Pickled Mustard Greens


Pickled mustard greens are mustard greens that have been brined in a salt solution and then fermented for a few days to develop its salty sour flavour. It is used in Asian cooking and is most commonly used in South East Asian dishes.



Pickled mustard greens are pretty versatile and can be used in many different ways. It can be steamed or boiled with fish and meats, added to soups or chopped into small pieces and eaten as is as a snack with a side of peanuts or used as an accompaniment with along side other dishes – almost like a palate cleanser.


Recipes that use Pickled Mustard Greens



A good substitution for pickled mustard greens would be sauerkraut.

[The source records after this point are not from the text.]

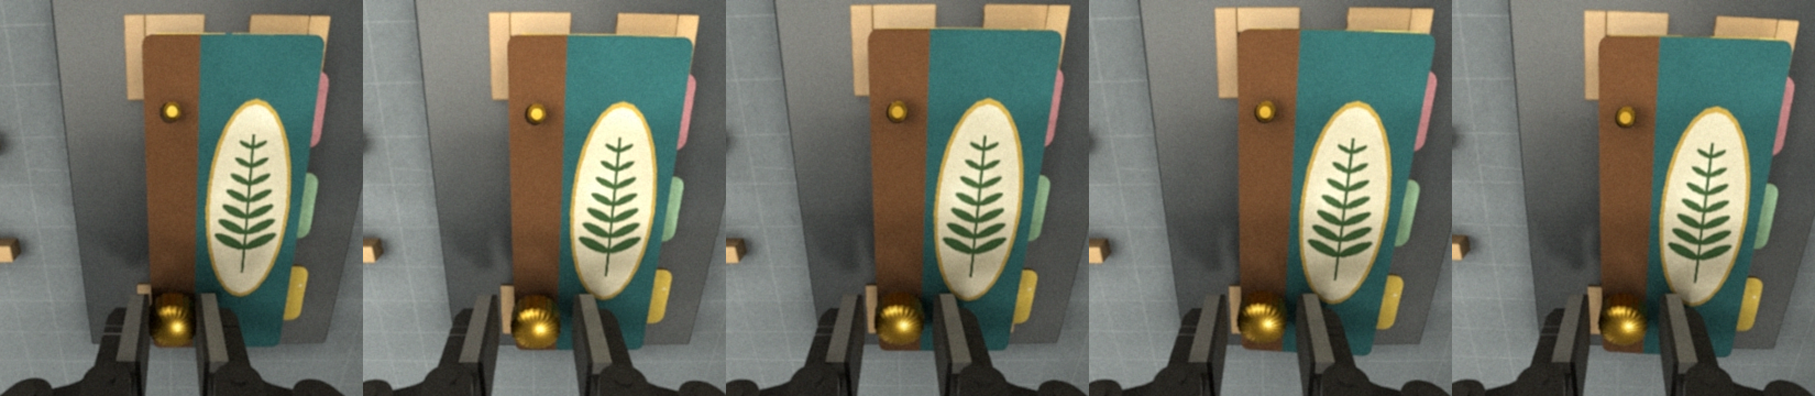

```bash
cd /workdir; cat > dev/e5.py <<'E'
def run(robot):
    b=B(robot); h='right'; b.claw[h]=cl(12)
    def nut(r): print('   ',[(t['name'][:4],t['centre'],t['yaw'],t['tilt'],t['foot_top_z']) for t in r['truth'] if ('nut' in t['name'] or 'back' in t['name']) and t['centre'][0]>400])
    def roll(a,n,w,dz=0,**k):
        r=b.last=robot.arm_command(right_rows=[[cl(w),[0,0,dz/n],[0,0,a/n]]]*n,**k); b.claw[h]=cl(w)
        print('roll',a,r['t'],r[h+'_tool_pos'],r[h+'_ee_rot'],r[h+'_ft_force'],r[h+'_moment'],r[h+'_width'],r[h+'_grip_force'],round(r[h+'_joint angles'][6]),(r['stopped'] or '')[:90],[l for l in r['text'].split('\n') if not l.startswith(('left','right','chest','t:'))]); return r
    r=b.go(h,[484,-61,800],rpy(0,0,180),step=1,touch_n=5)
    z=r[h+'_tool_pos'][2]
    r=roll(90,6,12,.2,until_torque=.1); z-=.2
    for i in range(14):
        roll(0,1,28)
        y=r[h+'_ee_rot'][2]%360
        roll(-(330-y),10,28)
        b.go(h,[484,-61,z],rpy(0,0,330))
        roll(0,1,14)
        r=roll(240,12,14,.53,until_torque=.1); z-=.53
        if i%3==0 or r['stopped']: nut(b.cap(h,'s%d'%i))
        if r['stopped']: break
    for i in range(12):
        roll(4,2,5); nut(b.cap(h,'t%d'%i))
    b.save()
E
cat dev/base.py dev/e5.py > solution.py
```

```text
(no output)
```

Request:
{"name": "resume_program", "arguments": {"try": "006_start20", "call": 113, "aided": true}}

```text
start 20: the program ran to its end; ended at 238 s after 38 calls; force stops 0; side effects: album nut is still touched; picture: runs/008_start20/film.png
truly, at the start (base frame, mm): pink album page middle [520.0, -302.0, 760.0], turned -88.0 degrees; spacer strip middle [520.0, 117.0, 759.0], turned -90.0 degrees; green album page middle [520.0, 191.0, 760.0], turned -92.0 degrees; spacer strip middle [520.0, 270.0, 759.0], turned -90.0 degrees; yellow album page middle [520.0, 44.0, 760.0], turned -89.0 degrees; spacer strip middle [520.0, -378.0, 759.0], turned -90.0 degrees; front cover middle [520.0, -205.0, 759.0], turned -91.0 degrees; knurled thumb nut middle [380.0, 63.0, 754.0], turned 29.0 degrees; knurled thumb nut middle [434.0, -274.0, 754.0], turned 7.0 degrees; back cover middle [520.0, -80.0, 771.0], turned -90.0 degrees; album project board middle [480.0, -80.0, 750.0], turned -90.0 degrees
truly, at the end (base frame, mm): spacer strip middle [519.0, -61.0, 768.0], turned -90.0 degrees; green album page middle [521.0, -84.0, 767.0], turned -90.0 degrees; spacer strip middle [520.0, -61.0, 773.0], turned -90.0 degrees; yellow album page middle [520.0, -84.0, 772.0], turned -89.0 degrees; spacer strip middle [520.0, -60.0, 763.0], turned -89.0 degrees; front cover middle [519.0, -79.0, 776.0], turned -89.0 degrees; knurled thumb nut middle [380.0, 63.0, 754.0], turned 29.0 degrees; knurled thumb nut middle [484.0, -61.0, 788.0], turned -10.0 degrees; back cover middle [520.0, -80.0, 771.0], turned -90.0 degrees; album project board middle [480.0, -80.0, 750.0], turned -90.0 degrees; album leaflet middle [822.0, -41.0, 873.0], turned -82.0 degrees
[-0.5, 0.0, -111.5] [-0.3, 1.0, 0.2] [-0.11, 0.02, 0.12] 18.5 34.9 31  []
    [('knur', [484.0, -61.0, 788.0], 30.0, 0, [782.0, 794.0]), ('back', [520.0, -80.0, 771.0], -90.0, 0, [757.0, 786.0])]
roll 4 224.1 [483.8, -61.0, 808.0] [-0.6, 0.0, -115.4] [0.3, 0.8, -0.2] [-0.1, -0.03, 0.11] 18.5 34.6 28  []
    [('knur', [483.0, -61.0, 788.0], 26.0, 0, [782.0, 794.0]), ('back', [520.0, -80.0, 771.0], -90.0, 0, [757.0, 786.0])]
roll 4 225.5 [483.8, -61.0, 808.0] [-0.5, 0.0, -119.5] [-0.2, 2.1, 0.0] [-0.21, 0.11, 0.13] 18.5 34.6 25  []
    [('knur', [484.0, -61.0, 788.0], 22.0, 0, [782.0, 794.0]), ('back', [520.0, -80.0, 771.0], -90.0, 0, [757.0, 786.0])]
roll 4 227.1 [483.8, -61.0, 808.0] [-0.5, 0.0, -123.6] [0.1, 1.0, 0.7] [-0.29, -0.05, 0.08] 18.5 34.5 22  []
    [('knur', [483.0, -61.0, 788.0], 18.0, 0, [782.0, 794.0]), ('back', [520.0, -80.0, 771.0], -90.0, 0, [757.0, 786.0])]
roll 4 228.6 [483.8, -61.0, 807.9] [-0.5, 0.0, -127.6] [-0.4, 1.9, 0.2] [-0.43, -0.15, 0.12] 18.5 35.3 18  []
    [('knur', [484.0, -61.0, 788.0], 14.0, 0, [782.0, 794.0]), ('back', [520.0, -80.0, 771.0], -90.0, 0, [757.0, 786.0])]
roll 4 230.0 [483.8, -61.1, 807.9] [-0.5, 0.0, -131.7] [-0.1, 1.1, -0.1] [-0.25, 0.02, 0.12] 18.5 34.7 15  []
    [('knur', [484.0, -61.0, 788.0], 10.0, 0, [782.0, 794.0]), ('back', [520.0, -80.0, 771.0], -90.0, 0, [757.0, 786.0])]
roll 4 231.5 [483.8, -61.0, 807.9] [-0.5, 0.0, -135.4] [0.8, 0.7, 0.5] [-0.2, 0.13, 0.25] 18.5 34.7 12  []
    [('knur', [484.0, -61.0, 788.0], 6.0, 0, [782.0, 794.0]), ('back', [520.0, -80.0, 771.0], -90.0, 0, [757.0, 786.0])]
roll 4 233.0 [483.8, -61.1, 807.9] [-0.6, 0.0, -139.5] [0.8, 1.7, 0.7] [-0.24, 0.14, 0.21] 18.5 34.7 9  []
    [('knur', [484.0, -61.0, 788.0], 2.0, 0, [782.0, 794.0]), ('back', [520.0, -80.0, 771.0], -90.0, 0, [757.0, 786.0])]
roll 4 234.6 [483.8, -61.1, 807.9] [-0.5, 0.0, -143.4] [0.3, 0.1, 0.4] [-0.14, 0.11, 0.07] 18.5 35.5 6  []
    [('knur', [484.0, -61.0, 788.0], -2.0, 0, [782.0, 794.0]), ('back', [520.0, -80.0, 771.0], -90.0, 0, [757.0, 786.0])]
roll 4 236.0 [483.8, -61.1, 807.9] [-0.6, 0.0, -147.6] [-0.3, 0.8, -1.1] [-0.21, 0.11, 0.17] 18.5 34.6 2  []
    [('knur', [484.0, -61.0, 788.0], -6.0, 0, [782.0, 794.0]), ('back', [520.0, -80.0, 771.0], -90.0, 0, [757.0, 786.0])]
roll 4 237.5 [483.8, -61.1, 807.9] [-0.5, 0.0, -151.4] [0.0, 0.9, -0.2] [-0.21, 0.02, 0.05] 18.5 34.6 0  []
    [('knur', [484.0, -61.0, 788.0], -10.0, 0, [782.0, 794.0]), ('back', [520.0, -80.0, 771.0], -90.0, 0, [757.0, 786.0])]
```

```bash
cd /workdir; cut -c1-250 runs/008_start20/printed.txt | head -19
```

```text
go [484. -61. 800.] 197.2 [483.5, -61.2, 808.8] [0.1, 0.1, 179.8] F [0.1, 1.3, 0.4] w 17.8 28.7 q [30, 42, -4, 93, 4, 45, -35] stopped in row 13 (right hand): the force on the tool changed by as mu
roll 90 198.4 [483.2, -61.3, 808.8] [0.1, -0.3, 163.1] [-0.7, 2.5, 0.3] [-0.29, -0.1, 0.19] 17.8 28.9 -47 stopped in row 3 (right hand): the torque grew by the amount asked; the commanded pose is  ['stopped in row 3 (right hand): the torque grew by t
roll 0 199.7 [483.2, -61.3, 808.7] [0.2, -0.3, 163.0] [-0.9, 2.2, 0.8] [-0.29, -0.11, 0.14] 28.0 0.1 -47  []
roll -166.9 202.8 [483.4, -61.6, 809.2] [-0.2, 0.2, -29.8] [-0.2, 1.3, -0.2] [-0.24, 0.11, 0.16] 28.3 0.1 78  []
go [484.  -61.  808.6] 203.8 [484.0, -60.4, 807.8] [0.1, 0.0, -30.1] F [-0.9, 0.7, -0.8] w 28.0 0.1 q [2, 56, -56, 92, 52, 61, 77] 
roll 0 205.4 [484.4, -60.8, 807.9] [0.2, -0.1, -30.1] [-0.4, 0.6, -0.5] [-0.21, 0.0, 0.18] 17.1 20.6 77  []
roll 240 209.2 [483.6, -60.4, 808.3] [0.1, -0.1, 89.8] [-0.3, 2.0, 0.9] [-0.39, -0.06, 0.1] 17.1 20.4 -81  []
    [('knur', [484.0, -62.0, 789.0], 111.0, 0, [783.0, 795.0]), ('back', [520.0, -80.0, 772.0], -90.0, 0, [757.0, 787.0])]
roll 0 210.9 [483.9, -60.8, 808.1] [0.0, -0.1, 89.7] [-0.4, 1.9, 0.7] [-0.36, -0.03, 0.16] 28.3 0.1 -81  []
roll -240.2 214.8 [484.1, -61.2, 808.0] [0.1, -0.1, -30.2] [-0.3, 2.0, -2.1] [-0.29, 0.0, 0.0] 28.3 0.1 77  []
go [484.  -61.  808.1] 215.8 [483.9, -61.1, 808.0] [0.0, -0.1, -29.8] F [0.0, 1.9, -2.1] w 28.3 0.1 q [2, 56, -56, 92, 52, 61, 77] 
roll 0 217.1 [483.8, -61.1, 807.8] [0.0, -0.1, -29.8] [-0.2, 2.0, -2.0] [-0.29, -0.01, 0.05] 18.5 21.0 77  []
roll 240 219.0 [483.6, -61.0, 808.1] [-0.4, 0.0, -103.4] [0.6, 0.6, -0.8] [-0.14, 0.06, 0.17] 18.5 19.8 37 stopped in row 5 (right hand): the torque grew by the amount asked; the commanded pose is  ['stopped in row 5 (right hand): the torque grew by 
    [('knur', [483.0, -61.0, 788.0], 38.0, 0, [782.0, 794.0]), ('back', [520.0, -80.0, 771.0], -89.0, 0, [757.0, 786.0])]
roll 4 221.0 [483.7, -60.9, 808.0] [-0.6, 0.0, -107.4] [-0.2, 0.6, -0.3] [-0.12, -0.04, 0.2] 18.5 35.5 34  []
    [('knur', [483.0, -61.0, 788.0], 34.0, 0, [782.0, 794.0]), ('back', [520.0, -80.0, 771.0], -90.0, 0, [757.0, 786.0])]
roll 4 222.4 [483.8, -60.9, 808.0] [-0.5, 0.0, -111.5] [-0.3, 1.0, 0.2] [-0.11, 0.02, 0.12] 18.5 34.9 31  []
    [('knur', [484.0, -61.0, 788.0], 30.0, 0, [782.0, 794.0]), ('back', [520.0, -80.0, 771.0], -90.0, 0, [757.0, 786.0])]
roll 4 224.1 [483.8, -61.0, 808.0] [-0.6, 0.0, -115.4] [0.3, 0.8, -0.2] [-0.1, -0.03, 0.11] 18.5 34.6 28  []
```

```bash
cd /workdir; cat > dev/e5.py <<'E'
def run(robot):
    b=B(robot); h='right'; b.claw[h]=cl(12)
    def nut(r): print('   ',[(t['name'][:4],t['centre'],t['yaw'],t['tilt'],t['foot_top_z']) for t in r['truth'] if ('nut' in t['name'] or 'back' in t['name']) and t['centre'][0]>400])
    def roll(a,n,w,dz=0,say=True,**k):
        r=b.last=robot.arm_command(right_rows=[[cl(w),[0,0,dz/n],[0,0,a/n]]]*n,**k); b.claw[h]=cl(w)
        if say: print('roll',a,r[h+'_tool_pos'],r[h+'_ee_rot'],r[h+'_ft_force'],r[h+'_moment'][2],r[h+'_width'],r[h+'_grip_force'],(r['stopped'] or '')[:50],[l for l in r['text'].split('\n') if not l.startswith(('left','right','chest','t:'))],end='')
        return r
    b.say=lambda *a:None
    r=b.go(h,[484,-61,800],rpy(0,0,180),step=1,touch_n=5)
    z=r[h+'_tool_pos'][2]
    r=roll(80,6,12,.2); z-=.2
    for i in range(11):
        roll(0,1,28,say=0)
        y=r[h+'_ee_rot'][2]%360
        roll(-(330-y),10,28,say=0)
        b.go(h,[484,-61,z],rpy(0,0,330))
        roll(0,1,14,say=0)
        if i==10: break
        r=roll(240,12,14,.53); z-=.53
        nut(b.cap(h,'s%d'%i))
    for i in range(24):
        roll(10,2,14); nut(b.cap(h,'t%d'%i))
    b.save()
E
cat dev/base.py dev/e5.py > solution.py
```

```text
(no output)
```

This is most commonly found in Asian grocery stores and packaged in a vacuum packed plastic packaging. I personally have not seen any in glass containers, but if I ever do I’ll update you with the details.


There are a gazillion different pickles and preserved vegetables in the Asian supermarkets so it may be intimidating to find it. To find the right one, make sure you see the word “Mustard Green” in the ingredients of the label. You might come across some that say “Mustard Stems” that have chili in the list of ingredient, that is a totally different type of preserved vegetable and not the same thing as Pickled Mustard Green.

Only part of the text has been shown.